Olivella thompsoni

Scientific classification
- Kingdom: Animalia
- Phylum: Mollusca
- Class: Gastropoda
- Subclass: Caenogastropoda
- Order: Neogastropoda
- Family: Olividae
- Genus: Olivella
- Species: O. thompsoni
- Binomial name: Olivella thompsoni Olsson, 1956

= Olivella thompsoni =

- Authority: Olsson, 1956

Species of gastropod

Olivella thompsoni is a species of small sea snail, marine gastropod mollusk in the subfamily Olivellinae, in the family Olividae, the olives. Species in the genus Olivella are commonly called dwarf olives.

==Description==
Original description: "Shell small, solid with an elevated spire of about 6 whorls, the first 2 forming a relatively large, blunt nucleus. The body-whorl is fairly large, convex. Sutures are narrowly grooved with a slightly appressed margin in front. Parietal callus narrow and extends to the end of aperture.

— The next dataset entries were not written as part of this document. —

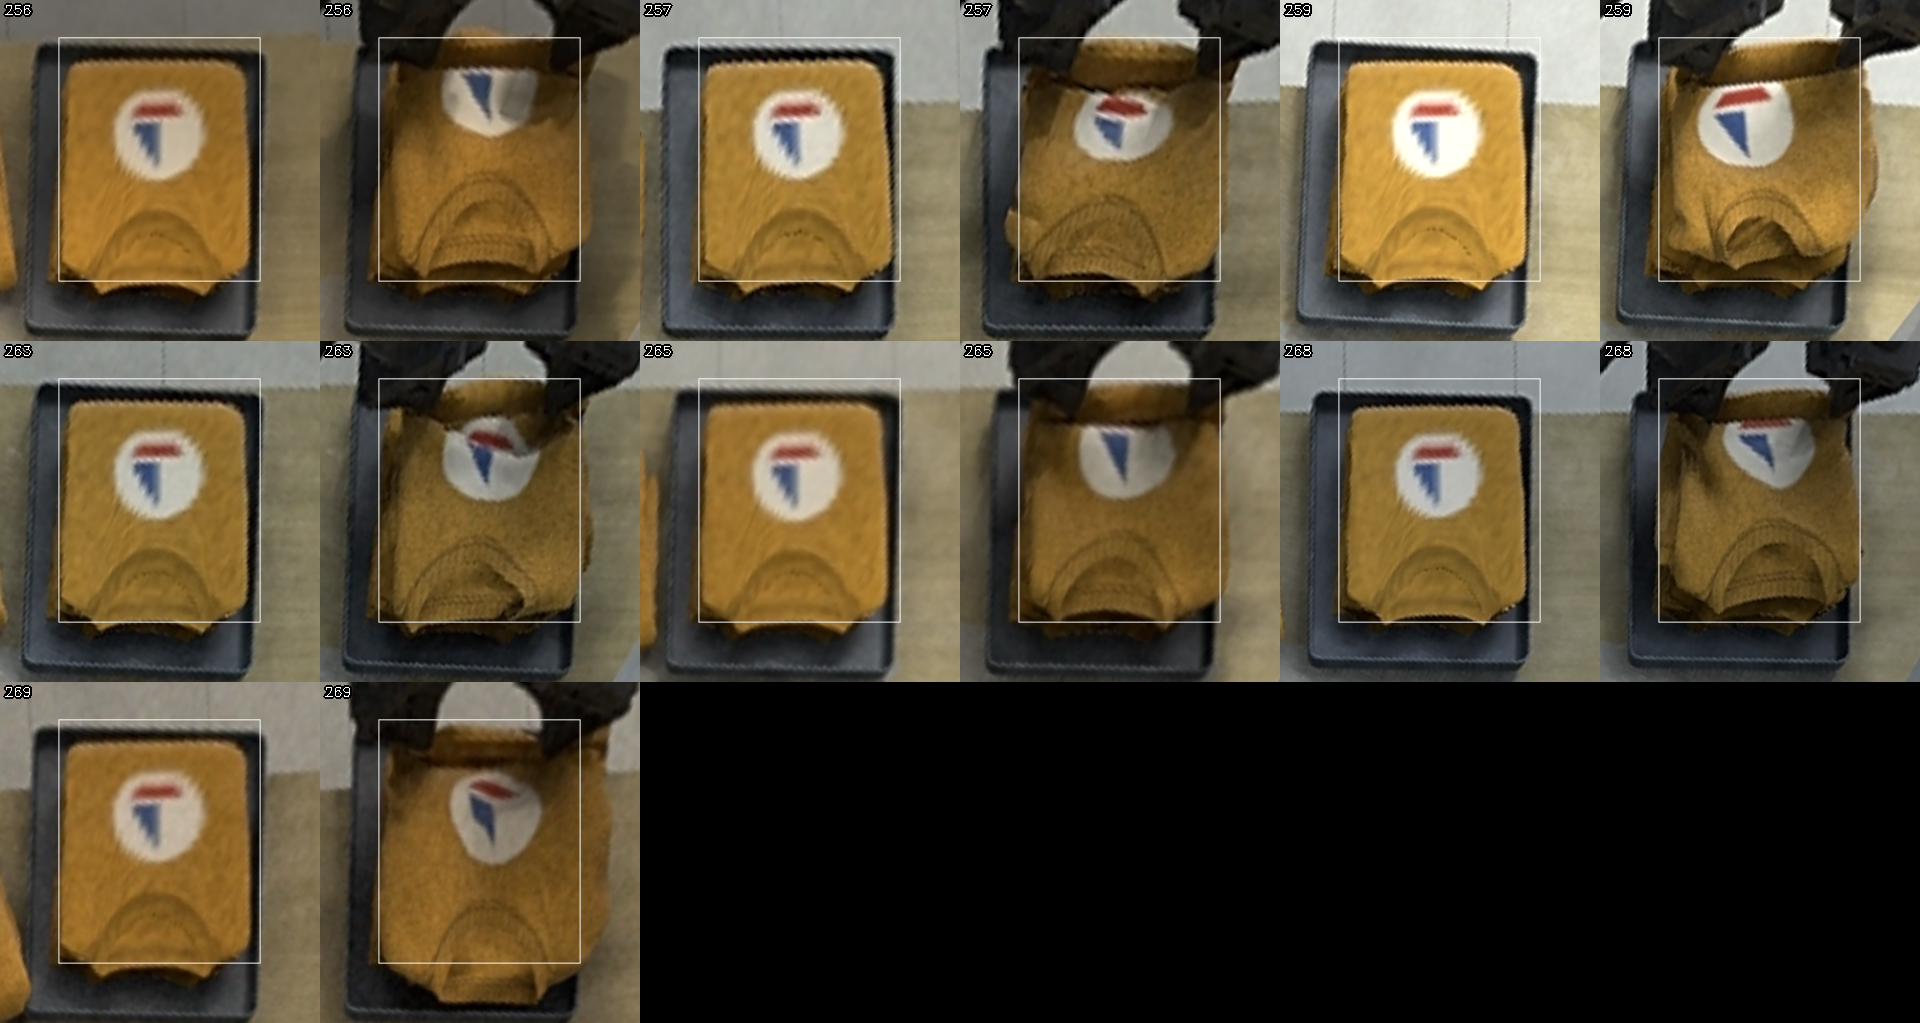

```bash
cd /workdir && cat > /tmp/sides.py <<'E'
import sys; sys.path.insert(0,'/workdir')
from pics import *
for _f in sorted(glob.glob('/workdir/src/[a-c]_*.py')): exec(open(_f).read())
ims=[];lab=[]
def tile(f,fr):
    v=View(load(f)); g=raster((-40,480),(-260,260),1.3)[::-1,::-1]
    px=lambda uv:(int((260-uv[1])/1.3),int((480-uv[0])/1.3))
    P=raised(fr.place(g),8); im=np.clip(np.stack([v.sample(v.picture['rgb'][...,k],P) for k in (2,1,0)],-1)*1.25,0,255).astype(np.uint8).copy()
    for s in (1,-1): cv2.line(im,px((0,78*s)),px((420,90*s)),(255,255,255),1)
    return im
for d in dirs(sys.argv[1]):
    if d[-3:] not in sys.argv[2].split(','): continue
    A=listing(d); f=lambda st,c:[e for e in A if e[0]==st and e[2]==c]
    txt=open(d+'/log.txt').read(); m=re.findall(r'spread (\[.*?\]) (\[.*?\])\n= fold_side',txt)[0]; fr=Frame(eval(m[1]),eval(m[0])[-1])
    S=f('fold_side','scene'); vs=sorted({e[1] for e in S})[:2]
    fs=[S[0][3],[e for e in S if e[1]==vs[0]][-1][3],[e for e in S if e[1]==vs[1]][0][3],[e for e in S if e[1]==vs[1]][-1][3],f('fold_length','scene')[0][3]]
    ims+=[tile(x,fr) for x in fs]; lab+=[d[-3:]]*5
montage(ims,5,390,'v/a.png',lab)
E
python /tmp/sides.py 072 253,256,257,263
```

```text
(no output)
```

The pillar structure forms a small, double fold at the end of the pillar, often much heavier within; opposite to it at the lower end of the outer lip, there is sometimes a small liration. Inner wall of the pillar shows no sign of corrosion, its form being normally concave. Surface smooth and polished, white or yellow, sometimes with longitudinal streaks or flammules of brown. Lip simple and unthickened. Length 11 mm., diameter 5 mm."

==Distribution==
Locus typicus: "Edge of Pourtalès Platform southward of Sombrero Light

off Marathon, Florida Keys, Florida, USA."